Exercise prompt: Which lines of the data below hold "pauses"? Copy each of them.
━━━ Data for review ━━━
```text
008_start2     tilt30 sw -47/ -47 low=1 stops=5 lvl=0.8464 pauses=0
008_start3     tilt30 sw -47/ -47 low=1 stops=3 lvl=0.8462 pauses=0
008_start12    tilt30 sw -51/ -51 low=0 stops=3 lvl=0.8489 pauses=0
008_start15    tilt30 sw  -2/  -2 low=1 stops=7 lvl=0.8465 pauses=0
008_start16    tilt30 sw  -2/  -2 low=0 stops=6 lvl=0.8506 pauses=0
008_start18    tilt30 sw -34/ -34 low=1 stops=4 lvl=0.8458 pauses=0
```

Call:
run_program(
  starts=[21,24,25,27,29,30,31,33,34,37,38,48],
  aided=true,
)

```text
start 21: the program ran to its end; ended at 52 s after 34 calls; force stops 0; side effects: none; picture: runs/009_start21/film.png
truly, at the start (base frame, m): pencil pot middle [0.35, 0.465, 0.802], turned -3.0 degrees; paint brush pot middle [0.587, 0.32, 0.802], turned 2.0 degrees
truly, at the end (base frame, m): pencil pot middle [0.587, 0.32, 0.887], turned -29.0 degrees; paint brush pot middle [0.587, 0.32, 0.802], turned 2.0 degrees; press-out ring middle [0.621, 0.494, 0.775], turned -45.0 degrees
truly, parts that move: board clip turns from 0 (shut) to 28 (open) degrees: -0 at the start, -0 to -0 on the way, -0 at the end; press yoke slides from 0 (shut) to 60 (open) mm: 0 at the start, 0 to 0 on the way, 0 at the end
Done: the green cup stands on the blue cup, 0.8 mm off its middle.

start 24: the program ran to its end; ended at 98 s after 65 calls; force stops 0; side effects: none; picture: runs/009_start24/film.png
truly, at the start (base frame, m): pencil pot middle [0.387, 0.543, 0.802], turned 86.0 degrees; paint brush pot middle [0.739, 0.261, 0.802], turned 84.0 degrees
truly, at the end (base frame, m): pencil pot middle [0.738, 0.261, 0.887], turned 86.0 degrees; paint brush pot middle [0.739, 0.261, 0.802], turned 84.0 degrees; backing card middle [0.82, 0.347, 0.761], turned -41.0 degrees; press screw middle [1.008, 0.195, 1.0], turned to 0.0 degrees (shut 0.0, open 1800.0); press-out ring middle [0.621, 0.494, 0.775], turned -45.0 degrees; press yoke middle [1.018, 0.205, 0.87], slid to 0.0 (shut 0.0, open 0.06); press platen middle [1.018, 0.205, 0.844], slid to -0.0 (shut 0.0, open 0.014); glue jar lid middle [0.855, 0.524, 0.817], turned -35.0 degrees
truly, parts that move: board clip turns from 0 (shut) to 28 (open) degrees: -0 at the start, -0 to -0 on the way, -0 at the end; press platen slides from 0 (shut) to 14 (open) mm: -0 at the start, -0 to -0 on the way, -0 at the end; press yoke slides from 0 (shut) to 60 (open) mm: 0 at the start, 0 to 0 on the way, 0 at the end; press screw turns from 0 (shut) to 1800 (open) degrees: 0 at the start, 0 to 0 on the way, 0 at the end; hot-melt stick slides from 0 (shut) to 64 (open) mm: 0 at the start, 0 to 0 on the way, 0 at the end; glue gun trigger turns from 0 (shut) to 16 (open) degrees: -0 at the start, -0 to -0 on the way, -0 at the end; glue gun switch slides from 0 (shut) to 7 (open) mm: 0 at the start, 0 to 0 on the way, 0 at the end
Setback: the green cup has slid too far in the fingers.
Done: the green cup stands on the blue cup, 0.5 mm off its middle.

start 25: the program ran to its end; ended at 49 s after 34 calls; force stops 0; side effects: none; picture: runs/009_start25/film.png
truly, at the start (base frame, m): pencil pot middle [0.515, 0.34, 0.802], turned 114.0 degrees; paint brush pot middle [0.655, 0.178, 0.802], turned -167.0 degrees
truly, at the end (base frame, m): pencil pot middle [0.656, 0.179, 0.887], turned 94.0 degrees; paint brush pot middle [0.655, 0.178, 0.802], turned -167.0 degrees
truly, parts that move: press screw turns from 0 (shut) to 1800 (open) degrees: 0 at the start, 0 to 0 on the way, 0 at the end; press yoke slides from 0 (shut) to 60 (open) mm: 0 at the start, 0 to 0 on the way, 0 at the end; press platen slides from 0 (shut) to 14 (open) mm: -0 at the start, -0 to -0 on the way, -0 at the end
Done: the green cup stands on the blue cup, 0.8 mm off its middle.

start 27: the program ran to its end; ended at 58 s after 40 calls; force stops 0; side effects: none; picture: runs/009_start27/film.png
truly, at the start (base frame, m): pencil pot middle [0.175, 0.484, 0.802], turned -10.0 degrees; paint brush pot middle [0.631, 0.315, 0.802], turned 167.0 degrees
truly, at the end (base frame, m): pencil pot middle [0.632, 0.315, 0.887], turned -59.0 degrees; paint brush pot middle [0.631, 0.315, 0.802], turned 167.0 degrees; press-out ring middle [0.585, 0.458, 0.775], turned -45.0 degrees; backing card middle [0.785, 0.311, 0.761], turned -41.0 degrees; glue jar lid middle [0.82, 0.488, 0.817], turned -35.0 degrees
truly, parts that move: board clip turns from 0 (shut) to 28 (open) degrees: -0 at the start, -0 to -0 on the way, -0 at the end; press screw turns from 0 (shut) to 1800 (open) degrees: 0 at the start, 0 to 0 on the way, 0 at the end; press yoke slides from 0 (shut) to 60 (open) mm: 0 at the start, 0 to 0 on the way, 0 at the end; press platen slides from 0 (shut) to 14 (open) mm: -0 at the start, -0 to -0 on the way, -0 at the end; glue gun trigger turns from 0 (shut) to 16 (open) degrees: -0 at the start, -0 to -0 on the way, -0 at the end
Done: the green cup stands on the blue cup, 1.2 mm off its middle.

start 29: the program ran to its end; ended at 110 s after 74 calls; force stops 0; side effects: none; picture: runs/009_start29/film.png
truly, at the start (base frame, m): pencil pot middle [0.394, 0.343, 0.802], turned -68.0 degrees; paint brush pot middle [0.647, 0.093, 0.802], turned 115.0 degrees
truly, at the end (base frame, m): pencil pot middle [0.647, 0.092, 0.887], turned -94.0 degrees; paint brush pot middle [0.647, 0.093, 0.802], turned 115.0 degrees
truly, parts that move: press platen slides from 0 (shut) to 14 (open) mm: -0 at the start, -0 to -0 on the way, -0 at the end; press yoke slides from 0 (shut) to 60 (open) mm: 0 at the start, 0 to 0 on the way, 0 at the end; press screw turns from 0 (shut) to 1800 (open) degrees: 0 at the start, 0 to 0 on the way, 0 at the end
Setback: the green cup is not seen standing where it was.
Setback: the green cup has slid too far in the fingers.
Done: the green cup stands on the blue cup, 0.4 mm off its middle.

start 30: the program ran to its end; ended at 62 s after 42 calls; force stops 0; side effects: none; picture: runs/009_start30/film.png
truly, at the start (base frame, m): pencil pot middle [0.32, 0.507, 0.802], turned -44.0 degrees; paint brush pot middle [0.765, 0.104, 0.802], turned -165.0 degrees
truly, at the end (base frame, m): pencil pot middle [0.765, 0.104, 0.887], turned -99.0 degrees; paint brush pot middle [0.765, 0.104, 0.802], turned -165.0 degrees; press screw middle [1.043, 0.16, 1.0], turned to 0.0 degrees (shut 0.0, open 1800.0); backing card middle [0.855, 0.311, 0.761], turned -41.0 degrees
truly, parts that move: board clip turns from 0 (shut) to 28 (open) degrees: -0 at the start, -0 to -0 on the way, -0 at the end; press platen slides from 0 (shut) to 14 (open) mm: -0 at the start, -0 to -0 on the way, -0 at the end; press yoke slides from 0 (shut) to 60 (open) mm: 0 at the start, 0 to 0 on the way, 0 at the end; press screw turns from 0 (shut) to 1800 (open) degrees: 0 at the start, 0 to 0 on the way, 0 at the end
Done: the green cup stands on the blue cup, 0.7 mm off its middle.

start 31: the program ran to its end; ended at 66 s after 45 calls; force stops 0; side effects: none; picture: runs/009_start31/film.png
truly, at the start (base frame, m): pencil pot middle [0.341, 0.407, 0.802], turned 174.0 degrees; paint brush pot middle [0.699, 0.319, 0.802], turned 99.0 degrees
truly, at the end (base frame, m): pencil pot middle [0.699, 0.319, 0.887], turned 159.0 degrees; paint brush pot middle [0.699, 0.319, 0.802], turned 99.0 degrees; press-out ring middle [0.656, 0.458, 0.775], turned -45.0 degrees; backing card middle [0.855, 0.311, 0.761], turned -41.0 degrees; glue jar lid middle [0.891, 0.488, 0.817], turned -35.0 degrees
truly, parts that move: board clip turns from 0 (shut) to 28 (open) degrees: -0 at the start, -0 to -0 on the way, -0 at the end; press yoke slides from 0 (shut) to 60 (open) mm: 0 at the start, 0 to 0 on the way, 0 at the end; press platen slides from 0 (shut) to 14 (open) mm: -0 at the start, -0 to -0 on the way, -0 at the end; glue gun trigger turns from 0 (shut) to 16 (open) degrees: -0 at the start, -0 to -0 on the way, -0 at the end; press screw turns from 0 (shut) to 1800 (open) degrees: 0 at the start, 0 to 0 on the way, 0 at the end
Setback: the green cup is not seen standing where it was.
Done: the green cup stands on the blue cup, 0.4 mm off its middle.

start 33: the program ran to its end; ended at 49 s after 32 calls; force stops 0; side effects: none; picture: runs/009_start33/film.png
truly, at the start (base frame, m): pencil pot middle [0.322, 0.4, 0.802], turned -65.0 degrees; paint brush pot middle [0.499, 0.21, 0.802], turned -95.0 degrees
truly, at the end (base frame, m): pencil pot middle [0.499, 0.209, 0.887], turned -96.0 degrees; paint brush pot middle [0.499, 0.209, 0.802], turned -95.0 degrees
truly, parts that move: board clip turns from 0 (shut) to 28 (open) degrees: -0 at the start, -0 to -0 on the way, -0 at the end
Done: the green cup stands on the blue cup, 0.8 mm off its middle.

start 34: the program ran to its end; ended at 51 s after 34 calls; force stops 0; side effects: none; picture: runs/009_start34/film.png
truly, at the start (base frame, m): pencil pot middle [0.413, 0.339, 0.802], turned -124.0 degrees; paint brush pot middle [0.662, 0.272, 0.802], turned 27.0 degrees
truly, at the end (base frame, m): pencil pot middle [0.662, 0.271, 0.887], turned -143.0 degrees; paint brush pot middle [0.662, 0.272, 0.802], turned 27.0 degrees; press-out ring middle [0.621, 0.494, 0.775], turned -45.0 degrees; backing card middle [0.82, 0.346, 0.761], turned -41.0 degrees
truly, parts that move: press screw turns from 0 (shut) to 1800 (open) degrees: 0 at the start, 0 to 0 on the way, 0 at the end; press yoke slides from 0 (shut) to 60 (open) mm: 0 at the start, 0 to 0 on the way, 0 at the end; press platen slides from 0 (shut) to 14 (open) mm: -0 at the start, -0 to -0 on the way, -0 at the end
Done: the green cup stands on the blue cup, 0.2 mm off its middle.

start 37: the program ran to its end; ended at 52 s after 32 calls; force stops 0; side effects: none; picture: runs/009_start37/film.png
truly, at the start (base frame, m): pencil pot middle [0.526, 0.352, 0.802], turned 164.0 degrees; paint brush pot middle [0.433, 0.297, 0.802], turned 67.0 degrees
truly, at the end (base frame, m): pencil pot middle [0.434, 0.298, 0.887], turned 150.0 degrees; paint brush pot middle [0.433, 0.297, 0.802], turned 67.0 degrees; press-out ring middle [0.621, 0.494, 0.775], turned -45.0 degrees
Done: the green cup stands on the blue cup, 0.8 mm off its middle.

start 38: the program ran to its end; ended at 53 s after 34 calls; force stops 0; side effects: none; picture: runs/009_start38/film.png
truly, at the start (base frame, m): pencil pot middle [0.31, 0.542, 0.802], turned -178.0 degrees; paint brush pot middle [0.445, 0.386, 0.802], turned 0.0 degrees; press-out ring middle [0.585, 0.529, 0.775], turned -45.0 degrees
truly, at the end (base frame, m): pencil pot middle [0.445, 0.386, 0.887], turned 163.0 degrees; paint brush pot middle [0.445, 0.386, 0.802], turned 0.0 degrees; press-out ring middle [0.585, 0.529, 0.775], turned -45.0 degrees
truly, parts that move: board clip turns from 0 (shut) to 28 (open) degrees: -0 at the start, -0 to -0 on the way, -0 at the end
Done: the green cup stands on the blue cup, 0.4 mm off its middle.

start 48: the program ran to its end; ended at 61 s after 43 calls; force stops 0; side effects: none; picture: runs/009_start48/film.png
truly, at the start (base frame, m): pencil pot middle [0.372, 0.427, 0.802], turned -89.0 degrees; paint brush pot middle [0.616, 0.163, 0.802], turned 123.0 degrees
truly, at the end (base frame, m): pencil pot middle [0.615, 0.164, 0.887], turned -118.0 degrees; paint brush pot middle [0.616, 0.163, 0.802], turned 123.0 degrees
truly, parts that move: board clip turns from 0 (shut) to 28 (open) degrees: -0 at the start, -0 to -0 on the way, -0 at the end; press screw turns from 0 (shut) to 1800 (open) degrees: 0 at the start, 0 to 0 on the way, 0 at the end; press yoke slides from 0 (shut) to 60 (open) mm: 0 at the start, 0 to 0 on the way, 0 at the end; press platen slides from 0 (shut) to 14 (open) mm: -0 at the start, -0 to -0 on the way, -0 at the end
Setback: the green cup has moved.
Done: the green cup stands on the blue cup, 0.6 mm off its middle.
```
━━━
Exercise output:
008_start2     tilt30 sw -47/ -47 low=1 stops=5 lvl=0.8464 pauses=0
008_start3     tilt30 sw -47/ -47 low=1 stops=3 lvl=0.8462 pauses=0
008_start12    tilt30 sw -51/ -51 low=0 stops=3 lvl=0.8489 pauses=0
008_start15    tilt30 sw  -2/  -2 low=1 stops=7 lvl=0.8465 pauses=0
008_start16    tilt30 sw  -2/  -2 low=0 stops=6 lvl=0.8506 pauses=0
008_start18    tilt30 sw -34/ -34 low=1 stops=4 lvl=0.8458 pauses=0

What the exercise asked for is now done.